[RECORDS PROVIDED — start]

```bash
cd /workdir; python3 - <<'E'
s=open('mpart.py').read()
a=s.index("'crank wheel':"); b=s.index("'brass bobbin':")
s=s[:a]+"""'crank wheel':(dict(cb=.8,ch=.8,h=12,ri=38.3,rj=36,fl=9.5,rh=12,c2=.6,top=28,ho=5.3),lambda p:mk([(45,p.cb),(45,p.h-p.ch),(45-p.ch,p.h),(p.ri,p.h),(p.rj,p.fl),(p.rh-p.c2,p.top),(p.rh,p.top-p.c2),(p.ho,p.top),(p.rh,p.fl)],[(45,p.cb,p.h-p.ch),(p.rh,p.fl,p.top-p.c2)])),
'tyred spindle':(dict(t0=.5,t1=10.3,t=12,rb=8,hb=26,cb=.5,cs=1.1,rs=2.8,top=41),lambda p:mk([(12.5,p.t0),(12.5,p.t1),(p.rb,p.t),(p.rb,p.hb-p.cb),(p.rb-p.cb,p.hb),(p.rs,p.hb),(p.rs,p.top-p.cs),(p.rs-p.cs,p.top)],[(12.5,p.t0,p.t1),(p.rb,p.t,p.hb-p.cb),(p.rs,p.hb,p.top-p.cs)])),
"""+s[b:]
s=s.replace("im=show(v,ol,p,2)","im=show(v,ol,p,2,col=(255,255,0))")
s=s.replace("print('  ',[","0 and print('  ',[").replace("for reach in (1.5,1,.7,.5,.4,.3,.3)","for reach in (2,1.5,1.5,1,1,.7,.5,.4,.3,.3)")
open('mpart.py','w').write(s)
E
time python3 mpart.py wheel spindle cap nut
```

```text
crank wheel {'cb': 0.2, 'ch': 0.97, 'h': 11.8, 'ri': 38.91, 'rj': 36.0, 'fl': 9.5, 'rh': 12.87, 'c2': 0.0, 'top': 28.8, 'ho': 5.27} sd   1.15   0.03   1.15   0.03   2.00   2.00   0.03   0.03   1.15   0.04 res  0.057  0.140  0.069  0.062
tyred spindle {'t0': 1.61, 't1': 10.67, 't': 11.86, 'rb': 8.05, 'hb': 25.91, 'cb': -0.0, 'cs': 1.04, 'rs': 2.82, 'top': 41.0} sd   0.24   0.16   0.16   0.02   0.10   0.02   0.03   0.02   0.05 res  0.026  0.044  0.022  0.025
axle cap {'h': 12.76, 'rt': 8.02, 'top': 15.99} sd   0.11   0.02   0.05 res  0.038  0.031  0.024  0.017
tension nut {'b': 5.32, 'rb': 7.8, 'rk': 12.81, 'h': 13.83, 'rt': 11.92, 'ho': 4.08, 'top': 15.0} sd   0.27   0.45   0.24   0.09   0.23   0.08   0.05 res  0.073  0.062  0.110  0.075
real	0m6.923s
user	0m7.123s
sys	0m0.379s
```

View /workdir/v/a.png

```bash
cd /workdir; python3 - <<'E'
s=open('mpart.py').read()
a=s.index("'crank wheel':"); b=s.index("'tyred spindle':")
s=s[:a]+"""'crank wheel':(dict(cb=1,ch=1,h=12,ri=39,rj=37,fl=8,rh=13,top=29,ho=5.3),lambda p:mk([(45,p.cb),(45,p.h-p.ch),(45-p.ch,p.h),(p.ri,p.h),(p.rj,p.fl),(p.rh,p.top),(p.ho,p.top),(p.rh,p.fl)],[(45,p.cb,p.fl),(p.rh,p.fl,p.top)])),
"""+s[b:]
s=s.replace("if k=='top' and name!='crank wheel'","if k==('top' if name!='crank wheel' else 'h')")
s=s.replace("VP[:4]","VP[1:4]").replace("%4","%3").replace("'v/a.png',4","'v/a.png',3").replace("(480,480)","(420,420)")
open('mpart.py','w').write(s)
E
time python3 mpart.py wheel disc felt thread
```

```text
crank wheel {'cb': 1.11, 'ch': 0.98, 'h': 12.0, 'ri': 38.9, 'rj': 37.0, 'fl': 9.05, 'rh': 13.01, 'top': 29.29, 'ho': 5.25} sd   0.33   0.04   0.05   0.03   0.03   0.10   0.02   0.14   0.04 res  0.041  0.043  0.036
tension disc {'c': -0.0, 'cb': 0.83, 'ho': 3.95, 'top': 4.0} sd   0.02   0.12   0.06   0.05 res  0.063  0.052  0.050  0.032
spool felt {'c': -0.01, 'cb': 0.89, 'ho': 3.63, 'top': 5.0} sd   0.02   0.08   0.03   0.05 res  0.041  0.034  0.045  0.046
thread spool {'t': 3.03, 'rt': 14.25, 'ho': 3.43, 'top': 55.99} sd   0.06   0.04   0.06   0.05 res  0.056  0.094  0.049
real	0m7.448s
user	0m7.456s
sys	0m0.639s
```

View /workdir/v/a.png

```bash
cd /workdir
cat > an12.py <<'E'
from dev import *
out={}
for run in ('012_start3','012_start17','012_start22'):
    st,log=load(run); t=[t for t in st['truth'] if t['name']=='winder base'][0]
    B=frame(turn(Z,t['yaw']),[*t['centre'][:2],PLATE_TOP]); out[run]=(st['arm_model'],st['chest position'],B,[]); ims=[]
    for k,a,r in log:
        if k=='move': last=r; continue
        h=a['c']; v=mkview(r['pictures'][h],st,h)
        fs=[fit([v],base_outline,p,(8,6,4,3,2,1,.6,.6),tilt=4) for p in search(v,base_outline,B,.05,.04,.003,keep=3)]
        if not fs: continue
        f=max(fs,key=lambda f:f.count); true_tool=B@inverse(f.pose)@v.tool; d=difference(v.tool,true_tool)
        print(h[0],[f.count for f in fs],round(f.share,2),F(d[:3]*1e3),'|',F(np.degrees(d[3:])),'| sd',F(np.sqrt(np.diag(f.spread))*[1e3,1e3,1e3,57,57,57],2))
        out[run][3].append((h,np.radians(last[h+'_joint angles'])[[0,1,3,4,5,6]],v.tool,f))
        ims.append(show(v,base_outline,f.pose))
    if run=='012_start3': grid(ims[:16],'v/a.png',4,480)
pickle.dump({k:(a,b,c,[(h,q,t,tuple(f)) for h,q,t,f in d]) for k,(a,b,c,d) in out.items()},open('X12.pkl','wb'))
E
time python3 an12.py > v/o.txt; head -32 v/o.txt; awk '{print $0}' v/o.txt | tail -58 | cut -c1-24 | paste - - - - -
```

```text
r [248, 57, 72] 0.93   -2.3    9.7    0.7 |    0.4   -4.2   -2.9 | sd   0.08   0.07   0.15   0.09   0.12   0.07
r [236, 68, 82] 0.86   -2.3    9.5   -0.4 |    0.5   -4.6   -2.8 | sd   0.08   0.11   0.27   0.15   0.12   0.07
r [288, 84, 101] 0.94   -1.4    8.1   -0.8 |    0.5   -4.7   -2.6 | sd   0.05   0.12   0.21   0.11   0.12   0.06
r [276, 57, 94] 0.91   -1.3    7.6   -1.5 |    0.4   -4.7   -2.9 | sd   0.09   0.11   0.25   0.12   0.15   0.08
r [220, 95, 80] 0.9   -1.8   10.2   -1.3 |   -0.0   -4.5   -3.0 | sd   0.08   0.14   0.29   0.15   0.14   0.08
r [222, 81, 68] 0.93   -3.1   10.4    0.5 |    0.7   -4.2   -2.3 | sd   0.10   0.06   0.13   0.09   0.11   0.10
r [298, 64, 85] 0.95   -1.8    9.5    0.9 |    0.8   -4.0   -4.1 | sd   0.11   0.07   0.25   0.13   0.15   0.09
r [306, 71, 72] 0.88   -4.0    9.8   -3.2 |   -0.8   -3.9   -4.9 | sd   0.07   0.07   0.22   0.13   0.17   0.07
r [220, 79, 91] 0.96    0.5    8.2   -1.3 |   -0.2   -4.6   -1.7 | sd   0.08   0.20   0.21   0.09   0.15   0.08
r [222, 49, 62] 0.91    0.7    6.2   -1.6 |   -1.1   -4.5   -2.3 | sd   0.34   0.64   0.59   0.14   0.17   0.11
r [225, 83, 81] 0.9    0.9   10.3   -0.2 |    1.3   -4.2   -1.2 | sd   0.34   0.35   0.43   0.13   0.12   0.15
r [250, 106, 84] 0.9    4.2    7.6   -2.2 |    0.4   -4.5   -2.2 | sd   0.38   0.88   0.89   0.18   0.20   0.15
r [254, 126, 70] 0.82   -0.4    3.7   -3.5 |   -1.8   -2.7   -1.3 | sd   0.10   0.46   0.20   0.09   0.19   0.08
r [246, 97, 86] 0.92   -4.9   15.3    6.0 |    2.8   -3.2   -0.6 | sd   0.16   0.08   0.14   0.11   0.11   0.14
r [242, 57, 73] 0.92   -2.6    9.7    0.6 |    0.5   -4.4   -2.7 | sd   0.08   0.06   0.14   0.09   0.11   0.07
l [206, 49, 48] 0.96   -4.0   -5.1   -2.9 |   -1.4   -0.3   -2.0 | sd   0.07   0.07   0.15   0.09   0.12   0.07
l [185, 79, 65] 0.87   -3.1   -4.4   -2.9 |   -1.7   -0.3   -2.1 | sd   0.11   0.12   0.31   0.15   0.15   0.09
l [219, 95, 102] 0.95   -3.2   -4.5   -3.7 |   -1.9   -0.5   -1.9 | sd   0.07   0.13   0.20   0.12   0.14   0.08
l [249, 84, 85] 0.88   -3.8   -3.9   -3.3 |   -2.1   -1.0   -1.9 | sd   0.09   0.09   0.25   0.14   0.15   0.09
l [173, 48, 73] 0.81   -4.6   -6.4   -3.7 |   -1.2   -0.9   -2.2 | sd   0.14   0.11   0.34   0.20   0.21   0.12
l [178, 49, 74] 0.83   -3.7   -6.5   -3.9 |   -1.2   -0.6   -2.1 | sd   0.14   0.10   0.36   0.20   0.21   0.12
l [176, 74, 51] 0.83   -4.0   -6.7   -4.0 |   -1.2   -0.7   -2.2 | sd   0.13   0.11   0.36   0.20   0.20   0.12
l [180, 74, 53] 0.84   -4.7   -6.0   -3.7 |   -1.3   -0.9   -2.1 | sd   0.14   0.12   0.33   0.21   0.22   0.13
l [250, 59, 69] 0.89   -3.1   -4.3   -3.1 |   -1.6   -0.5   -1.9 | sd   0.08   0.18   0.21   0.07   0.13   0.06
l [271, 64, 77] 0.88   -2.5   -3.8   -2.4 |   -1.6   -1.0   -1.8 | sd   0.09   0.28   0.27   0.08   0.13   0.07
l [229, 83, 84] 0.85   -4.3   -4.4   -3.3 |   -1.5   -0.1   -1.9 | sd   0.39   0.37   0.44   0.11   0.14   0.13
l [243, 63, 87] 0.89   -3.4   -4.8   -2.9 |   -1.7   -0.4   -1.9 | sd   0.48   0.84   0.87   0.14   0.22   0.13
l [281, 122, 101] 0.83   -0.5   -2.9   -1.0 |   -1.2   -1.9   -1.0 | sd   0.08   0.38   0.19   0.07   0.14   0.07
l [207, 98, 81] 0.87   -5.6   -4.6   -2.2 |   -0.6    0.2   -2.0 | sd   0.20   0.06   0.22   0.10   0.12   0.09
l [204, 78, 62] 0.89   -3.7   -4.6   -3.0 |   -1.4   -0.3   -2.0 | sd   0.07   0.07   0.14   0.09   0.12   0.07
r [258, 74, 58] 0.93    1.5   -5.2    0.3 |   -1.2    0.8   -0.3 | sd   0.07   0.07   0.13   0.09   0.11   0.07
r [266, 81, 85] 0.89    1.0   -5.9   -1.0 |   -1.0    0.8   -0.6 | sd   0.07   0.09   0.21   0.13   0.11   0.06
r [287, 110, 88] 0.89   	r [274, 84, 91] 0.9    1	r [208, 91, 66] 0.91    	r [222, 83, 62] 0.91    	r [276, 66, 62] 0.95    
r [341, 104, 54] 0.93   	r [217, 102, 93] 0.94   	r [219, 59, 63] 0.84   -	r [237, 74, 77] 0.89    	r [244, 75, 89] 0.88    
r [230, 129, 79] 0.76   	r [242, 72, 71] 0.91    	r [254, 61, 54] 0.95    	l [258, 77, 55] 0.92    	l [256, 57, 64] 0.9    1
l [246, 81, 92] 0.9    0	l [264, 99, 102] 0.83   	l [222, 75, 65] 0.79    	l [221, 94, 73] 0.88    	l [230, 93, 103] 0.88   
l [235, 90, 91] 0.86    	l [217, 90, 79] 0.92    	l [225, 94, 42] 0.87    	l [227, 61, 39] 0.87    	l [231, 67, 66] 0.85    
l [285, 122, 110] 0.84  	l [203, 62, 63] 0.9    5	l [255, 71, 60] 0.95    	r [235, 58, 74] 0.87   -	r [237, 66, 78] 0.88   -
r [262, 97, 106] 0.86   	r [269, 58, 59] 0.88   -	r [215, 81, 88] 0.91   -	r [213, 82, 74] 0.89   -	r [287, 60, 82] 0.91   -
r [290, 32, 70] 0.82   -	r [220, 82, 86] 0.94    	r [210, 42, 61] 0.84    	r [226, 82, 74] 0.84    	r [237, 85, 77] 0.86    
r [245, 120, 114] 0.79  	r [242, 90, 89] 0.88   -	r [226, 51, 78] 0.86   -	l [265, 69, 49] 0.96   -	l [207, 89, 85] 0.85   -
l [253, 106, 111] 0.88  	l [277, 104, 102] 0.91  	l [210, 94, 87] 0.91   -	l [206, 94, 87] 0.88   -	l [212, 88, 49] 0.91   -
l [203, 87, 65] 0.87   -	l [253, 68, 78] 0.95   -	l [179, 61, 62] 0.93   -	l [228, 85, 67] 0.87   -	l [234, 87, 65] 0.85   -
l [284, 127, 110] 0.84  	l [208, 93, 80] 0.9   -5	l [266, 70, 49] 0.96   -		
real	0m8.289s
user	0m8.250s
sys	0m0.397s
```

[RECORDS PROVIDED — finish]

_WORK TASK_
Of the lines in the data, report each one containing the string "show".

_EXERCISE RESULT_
s=s.replace("im=show(v,ol,p,2)","im=show(v,ol,p,2,col=(255,255,0))")
        ims.append(show(v,base_outline,f.pose))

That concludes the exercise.